THE JUNIPER BAND, Time For Flowers (Suiteside, 2004)

A due anni di distanza dal loro esordio sulla lunga distanza con “Secrets of Summer” la Juniper Band torna a far sentire la propria voce. Il quintetto, sempre affidato alle cure al mixer di David Lenci, dimostra di voler portare avanti il discorso intrapreso sia nell’album precedente che nell’EP “…of Debris and Daylong Dreams”: una musica fluida, pronta a dipanarsi su trame intricate. L’approccio strumentale si sta facendo via via sempre più dominante, anche se i punti di riferimento esterni non sembrano essere minimamente cambiati.

“Cold Bodies” in questo è un incipit fin troppo chiaro: gli strumenti si sovrappongono andando a creare un magma sonoro corposo e compatto, mentre la voce si fa esile, sottile come una fetta di pane (anche se i gorgheggi rimandano ancora a un’idea non dissimile dalle scelte vocali del giovane Thom Yorke all’epoca di “The Bends” e “Ok Computer”). Quando tutto sembra chiaro e prestabilito, quasi ovvio nel suo incedere, la musica impazzisce in un gorgo di ossessioni ritmiche, rumori ovattati, feedback più vicini all’indie-rock statunitense che al drama-pop inglese. Convulsioni ritmiche che avvolgono l’ascoltatore, trascinandolo in un mondo tutt’altro che rassicurante – quello echeggiato nella prima tranche del brano -, disumanizzato e rabbioso. Il pianoforte di Alessandro Cavalli ha acquistato in personalità e adesione al progetto rispetto al passato, come dimostra il trascinante incedere di “To the Glow”. Anche qui si fanno largo nel finale rumori angoscianti, scorie di mondi lontani che arrivano a deturpare la forma e forse a renderla più interessante: in se e per sè le architetture sonore della Juniper Band non sembrano infatti essere in grado di evolversi particolarmente rispetto al passato, e questo è un punto sul quale la band dovrebbe lavorare maggiormente.

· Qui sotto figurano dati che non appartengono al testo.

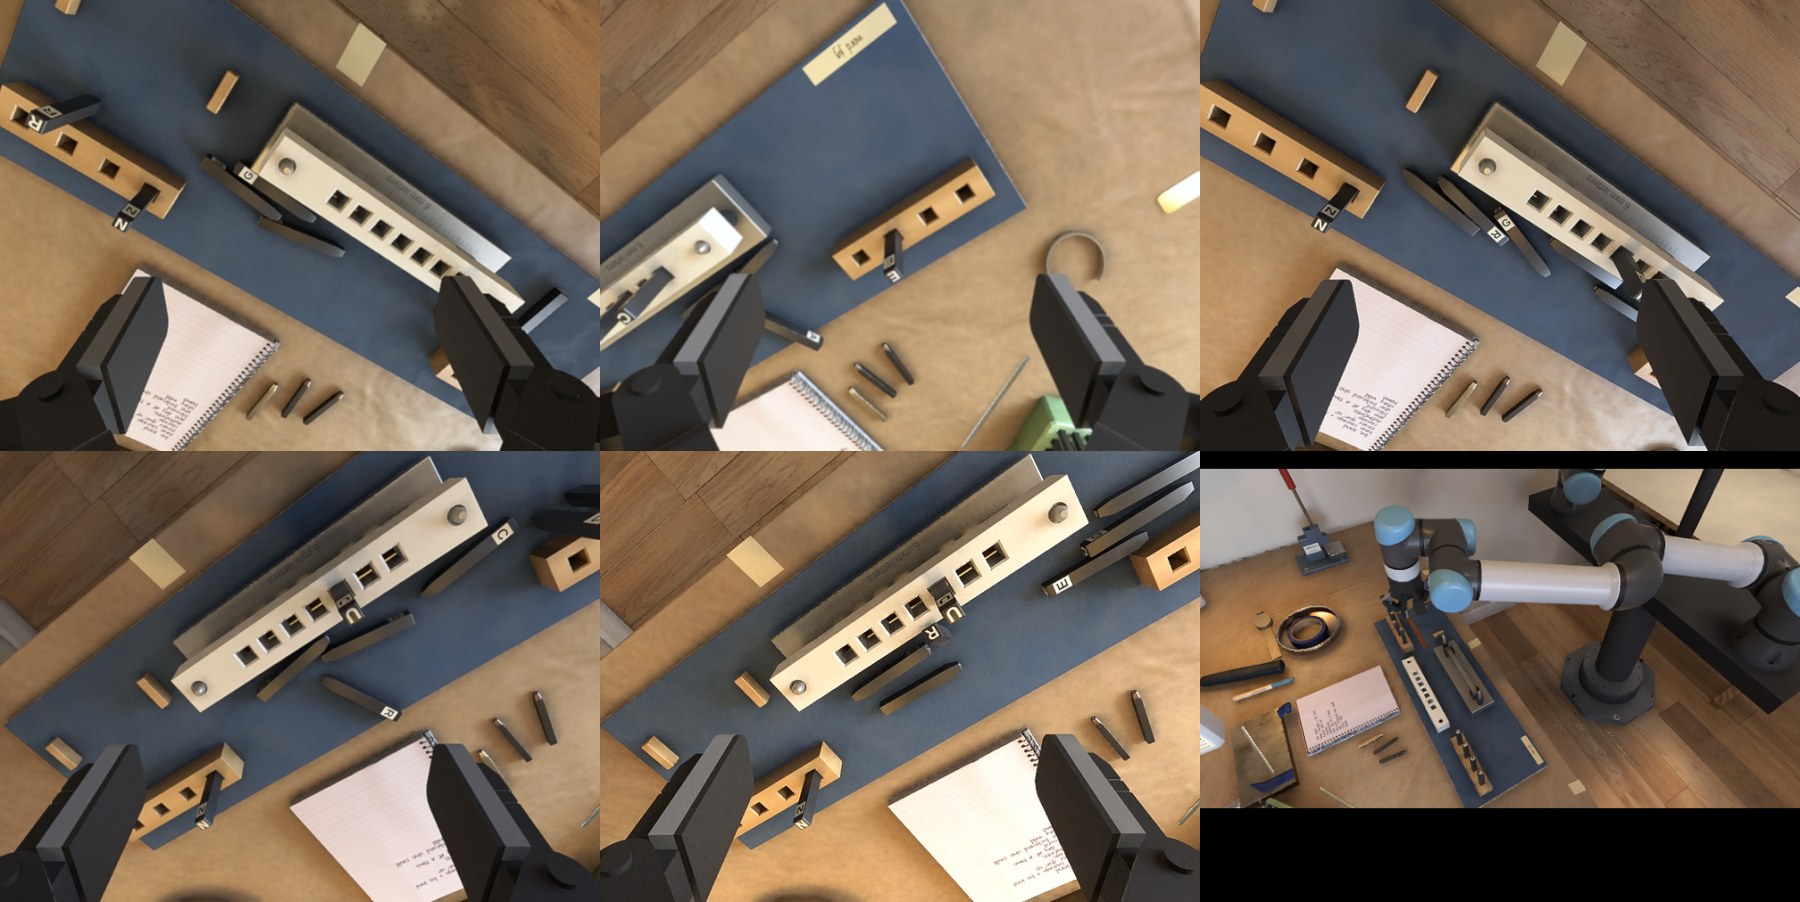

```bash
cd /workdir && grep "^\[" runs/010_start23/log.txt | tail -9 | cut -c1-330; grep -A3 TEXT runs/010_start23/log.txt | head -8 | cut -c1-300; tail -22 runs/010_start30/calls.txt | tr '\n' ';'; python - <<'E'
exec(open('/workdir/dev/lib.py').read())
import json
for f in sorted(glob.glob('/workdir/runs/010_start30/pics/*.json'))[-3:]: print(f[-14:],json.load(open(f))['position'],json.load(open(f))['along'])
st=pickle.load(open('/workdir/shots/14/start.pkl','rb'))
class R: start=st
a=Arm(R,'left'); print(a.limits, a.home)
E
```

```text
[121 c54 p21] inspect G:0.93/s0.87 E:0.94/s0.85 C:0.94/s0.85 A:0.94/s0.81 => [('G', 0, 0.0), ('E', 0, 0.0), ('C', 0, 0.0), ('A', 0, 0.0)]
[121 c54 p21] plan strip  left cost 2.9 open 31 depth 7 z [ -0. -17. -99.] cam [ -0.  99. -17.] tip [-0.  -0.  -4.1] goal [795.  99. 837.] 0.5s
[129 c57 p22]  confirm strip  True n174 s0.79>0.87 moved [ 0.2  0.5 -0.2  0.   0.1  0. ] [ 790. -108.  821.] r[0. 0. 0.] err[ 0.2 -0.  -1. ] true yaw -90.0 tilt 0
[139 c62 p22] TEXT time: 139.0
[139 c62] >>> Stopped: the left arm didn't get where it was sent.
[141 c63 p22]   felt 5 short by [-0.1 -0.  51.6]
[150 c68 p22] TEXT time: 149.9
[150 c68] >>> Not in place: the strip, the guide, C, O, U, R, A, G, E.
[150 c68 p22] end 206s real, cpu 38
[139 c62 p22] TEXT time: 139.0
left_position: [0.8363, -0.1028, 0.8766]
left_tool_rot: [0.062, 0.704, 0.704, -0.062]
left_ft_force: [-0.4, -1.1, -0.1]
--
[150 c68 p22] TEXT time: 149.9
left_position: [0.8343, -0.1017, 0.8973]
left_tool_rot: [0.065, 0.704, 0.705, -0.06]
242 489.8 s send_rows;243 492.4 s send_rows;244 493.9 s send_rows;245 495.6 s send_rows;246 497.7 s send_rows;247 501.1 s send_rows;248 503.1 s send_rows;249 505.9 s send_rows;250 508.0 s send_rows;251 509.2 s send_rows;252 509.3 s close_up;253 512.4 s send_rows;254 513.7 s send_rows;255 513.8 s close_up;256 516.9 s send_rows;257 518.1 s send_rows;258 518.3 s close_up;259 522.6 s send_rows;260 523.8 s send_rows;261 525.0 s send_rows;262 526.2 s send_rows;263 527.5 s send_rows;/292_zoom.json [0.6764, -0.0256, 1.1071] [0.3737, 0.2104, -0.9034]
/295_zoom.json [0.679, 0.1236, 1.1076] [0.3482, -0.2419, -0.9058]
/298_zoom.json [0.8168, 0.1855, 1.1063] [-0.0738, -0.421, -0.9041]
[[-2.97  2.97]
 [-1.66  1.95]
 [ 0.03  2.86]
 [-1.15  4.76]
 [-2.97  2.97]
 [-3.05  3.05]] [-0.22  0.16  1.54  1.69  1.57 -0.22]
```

Eppure negli episodi più sostenuti e ansiogeni (come “Ropes”, “Blue Star” e la splendida “Gemini”) è possibile apprezzare un’urgenza vitale che potrebbe forse ergersi come punto d’arrivo per il futuro prossimo. Perchè il suono della band, oramai cristallizzatosi e facilmente riconoscibile, non finisca per essere pura maniera di se stesso, in una pratica masturbatoria che potrebbe facilmente portare all’autodistruzione e all’annullamento di se stesso. Per adesso ci si può accontentare di un buon lavoro, con molte ottime idee e alcune stanche ripetizioni.

P.S.: In “Bring Your Flowers” è ospitata la voce di Jonathan Clancy dei Settlefish, in “Cult of the Skull” il faluto di Fabio Ferrari. Per dovere di cronaca.